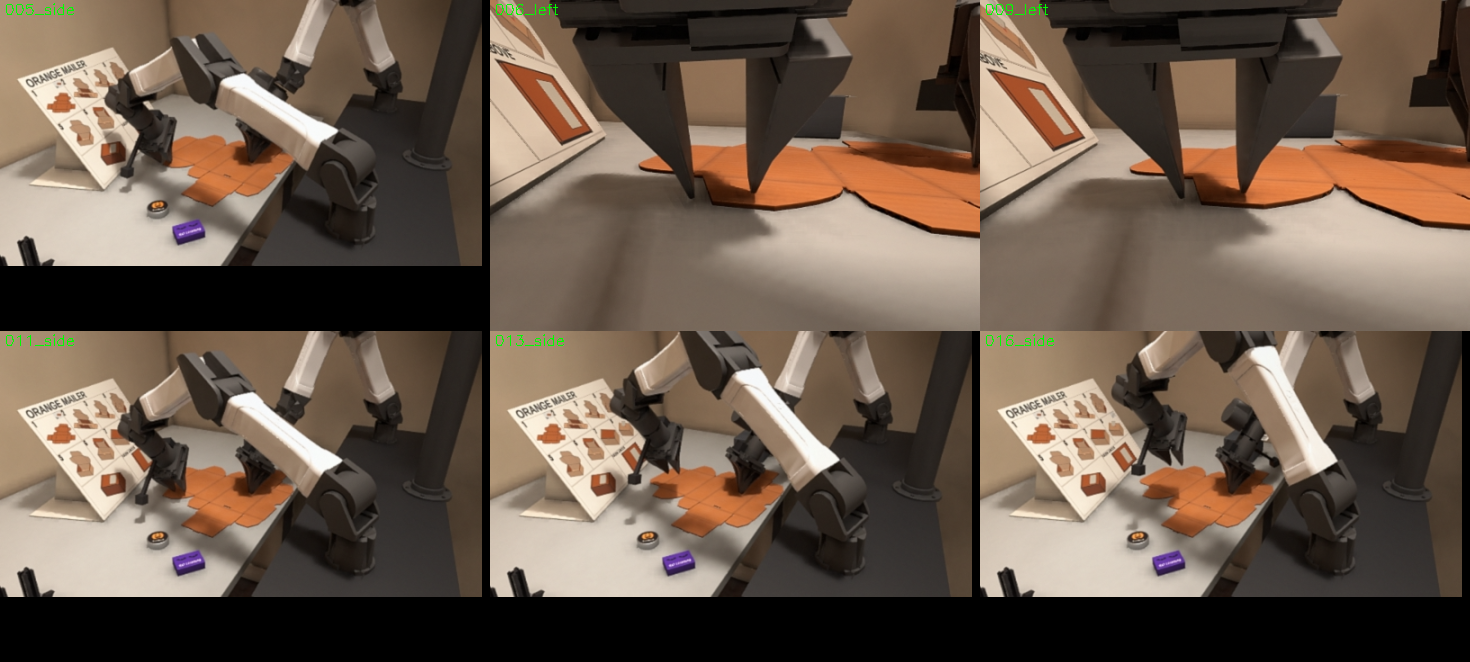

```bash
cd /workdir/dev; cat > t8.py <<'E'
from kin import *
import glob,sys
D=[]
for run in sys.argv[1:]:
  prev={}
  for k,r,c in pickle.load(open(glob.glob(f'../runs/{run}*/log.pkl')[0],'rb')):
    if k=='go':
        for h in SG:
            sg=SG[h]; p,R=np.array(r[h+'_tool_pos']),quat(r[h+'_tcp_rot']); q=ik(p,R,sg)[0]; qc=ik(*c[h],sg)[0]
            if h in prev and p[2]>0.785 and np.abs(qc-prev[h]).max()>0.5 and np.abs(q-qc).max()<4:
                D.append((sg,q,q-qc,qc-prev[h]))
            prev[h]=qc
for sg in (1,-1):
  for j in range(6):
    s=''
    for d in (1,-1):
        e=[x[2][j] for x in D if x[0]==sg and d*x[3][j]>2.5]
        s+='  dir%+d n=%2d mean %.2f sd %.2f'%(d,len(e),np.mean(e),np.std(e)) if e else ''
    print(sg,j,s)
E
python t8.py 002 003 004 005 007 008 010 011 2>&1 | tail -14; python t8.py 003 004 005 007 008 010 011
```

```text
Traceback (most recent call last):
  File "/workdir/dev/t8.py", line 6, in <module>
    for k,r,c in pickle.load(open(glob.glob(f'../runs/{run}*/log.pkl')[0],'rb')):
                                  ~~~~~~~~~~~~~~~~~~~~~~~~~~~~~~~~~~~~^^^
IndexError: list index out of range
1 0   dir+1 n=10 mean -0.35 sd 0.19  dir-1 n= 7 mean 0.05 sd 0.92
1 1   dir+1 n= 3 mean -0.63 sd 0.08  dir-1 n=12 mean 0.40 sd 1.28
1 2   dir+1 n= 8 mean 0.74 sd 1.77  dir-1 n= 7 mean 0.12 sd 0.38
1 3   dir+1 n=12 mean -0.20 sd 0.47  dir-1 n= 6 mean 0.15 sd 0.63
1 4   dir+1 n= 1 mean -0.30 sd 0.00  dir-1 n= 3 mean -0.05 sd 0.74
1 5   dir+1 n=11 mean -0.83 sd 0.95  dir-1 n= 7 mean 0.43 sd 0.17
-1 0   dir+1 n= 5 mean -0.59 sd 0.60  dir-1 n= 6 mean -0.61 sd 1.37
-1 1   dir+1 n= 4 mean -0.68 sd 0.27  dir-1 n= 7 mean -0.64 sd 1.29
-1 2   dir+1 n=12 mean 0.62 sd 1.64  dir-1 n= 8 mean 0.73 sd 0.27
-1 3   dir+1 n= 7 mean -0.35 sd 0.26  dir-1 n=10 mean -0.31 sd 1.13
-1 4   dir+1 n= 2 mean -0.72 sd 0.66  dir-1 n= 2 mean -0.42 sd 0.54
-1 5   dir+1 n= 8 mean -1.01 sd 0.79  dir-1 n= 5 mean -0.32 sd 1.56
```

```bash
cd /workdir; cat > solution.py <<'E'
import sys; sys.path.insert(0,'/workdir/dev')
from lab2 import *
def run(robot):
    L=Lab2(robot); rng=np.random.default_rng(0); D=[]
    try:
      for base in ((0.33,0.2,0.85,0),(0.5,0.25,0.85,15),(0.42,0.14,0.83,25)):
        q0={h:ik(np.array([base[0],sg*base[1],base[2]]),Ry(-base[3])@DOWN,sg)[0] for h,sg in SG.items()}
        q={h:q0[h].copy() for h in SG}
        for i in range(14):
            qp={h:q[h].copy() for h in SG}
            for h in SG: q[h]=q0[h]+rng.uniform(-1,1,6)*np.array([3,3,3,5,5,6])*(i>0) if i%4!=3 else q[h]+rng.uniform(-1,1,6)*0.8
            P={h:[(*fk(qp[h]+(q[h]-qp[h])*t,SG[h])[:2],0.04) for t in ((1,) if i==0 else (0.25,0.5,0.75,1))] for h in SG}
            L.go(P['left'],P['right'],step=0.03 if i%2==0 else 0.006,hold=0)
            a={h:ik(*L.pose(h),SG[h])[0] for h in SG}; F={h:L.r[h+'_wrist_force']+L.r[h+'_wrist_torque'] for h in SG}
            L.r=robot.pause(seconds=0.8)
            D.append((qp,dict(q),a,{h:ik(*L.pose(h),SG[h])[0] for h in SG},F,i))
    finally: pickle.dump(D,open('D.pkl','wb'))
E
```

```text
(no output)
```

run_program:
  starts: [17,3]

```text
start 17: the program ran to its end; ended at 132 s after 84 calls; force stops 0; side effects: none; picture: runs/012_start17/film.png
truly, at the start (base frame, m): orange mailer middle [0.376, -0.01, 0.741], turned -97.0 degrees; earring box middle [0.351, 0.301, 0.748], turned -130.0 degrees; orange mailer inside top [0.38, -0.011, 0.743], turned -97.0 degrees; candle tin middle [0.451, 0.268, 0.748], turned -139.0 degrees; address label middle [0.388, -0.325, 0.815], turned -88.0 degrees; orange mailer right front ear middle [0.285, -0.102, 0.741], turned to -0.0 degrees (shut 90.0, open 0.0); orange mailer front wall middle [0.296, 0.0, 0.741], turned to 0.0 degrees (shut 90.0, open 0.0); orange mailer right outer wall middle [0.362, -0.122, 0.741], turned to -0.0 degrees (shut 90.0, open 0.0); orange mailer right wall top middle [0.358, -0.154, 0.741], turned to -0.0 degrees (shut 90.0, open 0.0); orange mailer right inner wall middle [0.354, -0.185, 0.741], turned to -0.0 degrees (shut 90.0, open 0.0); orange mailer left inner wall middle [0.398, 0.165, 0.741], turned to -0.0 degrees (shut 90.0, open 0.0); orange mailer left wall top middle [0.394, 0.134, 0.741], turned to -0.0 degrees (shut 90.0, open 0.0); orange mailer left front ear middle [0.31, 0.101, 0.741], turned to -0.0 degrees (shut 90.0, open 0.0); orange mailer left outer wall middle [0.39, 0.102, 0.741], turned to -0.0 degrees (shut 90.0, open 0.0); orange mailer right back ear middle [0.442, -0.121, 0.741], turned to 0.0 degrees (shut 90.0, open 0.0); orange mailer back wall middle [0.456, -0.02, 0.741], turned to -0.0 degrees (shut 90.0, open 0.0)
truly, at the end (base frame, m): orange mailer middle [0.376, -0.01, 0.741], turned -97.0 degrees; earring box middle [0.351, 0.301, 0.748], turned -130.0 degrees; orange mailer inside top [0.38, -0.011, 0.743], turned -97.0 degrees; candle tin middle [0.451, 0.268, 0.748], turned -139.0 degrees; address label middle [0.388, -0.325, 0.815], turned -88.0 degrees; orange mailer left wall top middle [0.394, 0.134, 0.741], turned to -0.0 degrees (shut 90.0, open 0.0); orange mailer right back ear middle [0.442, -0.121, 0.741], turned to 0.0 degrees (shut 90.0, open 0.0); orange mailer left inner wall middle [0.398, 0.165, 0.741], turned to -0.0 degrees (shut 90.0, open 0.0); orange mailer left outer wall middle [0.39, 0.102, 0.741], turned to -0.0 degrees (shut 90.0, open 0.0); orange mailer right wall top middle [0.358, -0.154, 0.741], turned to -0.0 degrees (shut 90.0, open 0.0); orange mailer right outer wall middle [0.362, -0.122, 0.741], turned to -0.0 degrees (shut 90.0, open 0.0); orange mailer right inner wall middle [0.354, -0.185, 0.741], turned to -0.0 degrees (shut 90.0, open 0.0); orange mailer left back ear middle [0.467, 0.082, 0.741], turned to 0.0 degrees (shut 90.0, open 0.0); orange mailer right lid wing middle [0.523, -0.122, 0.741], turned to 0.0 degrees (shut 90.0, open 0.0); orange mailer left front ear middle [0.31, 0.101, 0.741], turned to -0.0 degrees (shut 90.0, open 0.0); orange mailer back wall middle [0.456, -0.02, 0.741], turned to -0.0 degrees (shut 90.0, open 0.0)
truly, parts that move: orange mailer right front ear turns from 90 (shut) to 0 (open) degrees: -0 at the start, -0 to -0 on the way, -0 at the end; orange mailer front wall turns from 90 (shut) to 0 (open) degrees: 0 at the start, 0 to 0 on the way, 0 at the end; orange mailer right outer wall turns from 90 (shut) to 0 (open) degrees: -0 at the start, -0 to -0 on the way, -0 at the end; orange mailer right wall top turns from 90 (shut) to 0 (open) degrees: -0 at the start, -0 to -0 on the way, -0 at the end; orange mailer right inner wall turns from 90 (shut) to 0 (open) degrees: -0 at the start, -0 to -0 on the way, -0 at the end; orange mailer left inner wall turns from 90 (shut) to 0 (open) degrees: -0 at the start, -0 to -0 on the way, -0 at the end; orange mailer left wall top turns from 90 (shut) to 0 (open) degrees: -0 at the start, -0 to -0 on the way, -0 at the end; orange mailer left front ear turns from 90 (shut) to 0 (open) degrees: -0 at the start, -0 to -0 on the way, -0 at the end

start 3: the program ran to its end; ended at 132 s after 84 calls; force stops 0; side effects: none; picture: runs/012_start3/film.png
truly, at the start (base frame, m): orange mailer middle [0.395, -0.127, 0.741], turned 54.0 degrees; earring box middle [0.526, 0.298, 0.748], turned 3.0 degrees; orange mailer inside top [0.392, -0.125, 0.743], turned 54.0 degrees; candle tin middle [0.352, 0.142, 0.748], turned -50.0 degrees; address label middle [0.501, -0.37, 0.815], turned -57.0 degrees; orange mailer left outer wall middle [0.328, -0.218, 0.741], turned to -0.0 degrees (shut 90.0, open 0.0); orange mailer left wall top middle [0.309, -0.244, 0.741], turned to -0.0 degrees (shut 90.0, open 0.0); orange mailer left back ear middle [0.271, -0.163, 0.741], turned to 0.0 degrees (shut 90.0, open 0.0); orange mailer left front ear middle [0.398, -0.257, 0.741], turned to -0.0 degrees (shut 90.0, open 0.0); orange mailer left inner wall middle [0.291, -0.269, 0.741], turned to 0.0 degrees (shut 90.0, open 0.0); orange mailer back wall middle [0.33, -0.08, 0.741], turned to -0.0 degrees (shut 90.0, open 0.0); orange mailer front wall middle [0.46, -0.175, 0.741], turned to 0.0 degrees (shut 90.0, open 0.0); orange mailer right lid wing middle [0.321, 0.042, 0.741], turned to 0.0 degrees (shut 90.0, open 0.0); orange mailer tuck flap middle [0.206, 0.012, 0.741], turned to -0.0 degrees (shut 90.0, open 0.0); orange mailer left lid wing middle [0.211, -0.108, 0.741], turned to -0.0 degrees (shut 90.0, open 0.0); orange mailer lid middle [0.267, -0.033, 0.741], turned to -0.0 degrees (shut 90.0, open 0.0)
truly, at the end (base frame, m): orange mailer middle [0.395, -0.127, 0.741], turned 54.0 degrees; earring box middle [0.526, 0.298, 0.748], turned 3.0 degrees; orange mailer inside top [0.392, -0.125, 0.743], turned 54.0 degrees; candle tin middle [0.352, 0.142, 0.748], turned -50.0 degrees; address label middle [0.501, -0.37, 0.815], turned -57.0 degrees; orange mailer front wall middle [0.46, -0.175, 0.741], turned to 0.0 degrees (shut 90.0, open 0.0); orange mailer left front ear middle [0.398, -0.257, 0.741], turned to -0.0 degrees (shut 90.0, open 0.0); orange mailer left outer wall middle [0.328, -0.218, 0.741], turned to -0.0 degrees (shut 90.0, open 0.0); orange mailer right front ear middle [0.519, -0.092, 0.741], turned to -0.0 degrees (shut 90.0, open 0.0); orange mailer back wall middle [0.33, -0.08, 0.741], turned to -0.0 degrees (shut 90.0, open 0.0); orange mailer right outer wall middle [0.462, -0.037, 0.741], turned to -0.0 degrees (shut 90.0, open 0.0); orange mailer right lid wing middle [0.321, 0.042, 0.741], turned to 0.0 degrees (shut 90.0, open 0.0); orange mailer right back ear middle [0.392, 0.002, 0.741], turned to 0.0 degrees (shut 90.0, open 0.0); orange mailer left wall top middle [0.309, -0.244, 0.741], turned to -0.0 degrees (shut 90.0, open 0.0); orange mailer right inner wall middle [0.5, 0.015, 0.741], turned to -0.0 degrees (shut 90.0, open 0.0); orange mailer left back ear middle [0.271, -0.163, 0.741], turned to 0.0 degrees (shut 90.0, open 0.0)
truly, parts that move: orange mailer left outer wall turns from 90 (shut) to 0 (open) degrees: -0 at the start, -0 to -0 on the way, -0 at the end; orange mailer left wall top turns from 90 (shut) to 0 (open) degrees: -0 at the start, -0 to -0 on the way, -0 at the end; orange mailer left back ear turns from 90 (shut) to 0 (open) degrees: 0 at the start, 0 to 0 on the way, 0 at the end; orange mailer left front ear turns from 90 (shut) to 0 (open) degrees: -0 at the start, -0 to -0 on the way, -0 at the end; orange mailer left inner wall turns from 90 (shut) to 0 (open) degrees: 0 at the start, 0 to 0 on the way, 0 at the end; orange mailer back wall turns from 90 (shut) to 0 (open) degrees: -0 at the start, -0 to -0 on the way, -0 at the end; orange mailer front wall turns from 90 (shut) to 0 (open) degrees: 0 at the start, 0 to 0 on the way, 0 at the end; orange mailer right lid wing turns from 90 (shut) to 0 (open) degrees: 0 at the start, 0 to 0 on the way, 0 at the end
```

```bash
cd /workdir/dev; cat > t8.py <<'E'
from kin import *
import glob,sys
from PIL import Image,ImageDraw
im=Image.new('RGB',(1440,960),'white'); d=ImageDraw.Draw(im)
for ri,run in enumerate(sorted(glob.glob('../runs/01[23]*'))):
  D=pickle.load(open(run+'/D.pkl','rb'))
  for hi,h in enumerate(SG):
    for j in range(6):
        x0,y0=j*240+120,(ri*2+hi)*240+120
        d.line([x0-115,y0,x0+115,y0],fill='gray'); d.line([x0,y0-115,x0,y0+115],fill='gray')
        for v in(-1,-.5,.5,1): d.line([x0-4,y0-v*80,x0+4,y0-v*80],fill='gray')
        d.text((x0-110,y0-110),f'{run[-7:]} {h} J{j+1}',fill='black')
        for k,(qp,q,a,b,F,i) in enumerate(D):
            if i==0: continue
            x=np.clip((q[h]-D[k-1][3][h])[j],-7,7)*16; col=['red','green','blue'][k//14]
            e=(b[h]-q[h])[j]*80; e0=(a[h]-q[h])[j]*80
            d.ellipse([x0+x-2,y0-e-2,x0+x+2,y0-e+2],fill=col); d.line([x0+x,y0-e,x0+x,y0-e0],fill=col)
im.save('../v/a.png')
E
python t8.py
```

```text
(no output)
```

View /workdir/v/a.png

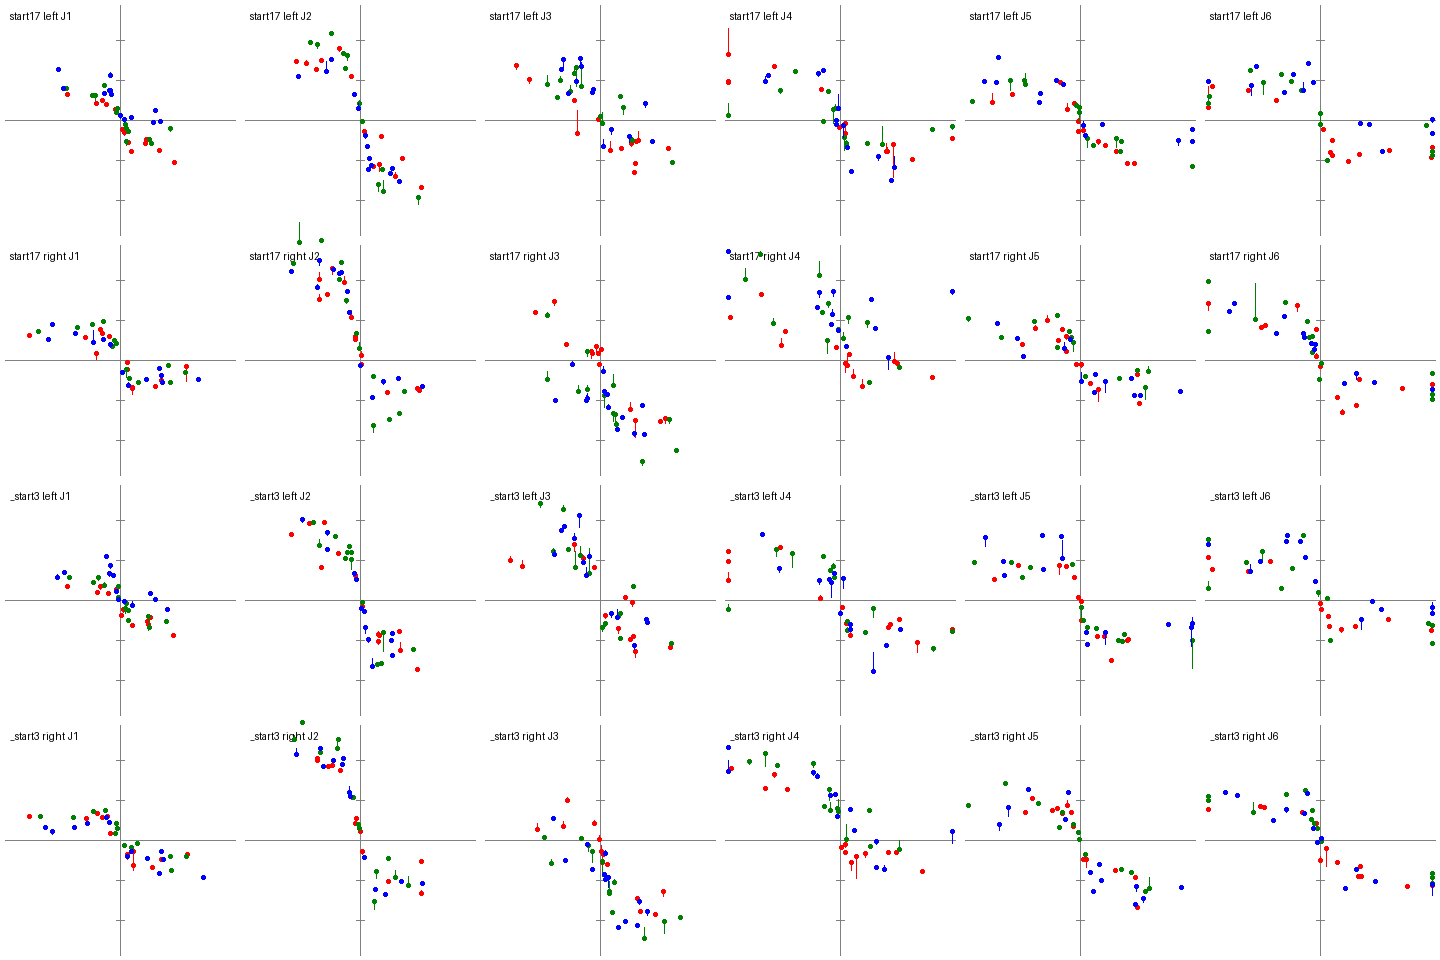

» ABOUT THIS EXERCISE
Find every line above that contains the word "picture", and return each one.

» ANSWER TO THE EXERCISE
start 17: the program ran to its end; ended at 132 s after 84 calls; force stops 0; side effects: none; picture: runs/012_start17/film.png
start 3: the program ran to its end; ended at 132 s after 84 calls; force stops 0; side effects: none; picture: runs/012_start3/film.png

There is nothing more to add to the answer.